- Born: 1945 (age 80–81) Omaha, Nebraska, U.S.
- Education: University of Iowa
- Occupations: Journalist; editor; author;
- Known for: Co-founder of International Thriller Writers, Queen of Espionage Fiction
- Spouse(s): Dennis Lynds, John C. Sheldon
- Genres: Thriller, spy fiction
- Notable work: Masquerade

= Gayle Lynds =

American journalist, editor and spy fiction writer

Gayle Lynds (born 1945) is an American former journalist, editor and author. Lynds is known as the Queen of Espionage Fiction for her spy fiction or spy thrillers novels. Lynds is the co-founder of International Thriller Writers.

== Early life ==
In 1945, Lynds was born in Omaha, Nebraska. Lynds' father was an artist who worked on woods. Lynds grew up in Council Bluffs, Iowa.

== Education ==
Lynds earned a Bachelor of Arts degree in journalism from the University of Iowa in Iowa City, Iowa.

== Career ==
Lynds began her writing career as a newspaper journalist for the Arizona Republic in Phoenix, Arizona. Lynds was an editor at a government think tank, where she also acquired a Top Secret security clearance.

Lynds' fiction career began with literary short stories published under her own name and several pulp fiction novels under male pseudonyms such as G.H. Stone, Gayle Stone, Nick Carter, and Don Pendleton.

In 1996, Lynds' first novel Masquerade was published. Lynds also wrote three novels in The Three Investigators, a YA mystery novel series. With Robert Ludlum, she created the Covert-One series and wrote three of the books.

In 2004, Lynds and David Morrell co-founded International Thriller Writers, Inc. and they became the first co-Presidents.

Lynds is known as the Queen of Espionage Fiction.

The Hades Factor, which she co-wrote with Robert Ludlum, was a CBS television miniseries in April 2006.

== Personal life ==
Lynds' husband was Dennis Lynds, also a novelist. Lynds and her family lived in Santa Barbara, California. In August 2005, Lynds' husband Dennis Lynds died.
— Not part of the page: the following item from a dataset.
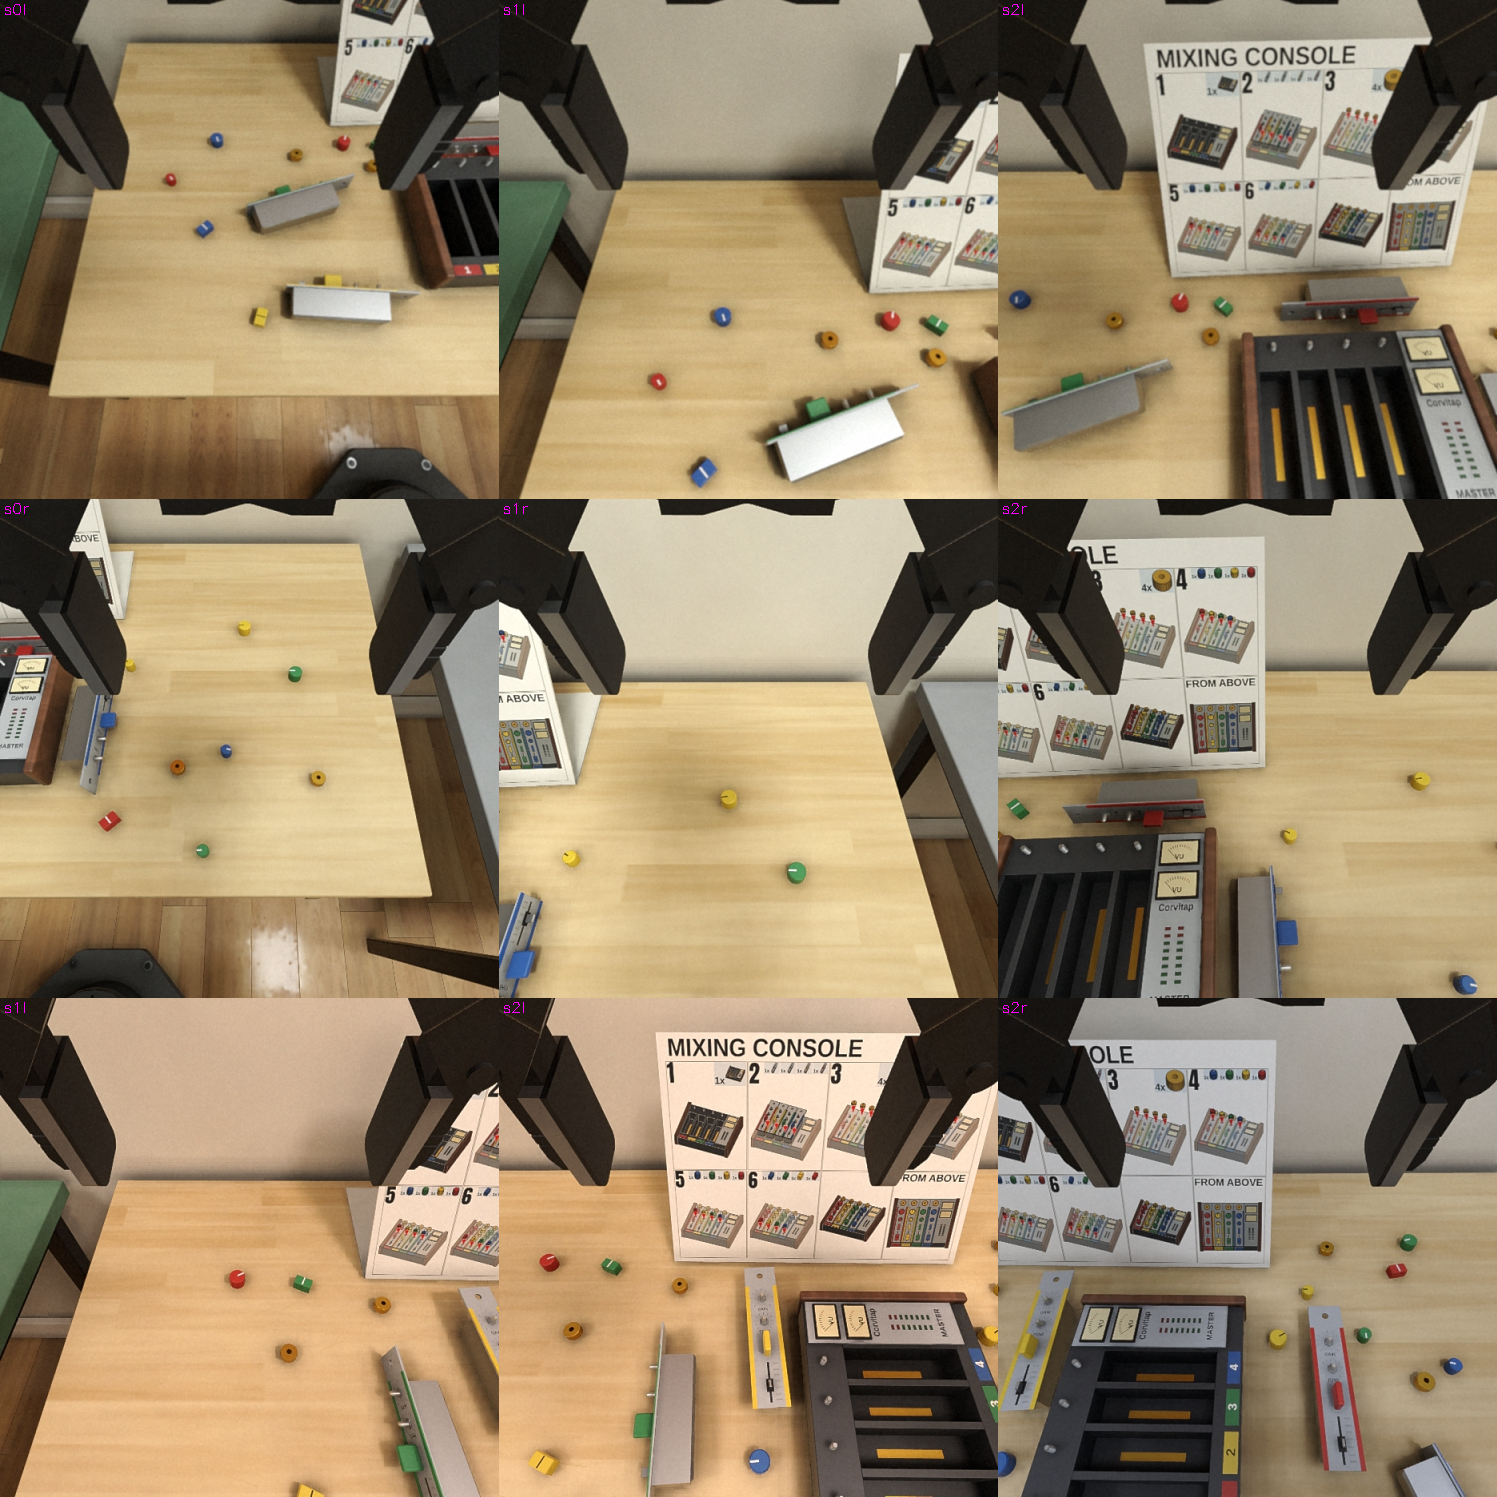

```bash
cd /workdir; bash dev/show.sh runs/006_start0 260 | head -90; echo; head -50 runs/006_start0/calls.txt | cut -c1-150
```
In 2011 she married retired Maine district court judge John C. Sheldon. They lived near Portland.

Lynds lives in Maine where she is a full-time novelist.

== Works ==
This is a partial list of novels by Lynds.

=== Novels ===
- 1996 Masquerade - First spy novel written by a woman to become a bestseller.
- 1998 Mosaic
- 2001 Mesmerized
- 2004 The Coil - Won Military Writers Society of America Best Novel.
- 2006 The Last Spymaster - Won American Author's Association 2006 American Author Medal.
- 2010 The Book of Spies (also printed as The Library of Gold)
- 2015 The Assassins - Won Military Writers Society of America Founder’s Awards for Best Novel.

=== Covert-One series ===
This is a list of novels from the Covert-One series. Lynds co-wrote these novel with Robert Ludlum.

- 2000 The Hades Factor - Won American Author's Association 2008 Golden Quill Awards.
- 2002 The Paris Option
- 2003 The Altman Code

==Filmography==
- Covert One: The Hades Factor (writer) (2006)

== Awards ==
- 2002 Finalist of Daphne du Maurier Award for Mesmerized.
- 2004 BookPage Notable Title for The Coil. It also won the Affaire de Coeur reader poll for "Best Contemporary Novel."
- 2006 American Author Medal for The Last Spymaster. Presented by American Author's Association.
- 2006 Novel of the Year prize for The Last Spymaster. Presented by the Military Writers Society of America.
- 2008 Golden Quill Awards for The Hades Factor. Presented by American Author's Association.
- Masquerade was listed by Publishers Weekly as one of the ten top spy novels of all time.
- Mosaic was named "Thriller of the Year" by Romantic Times magazine.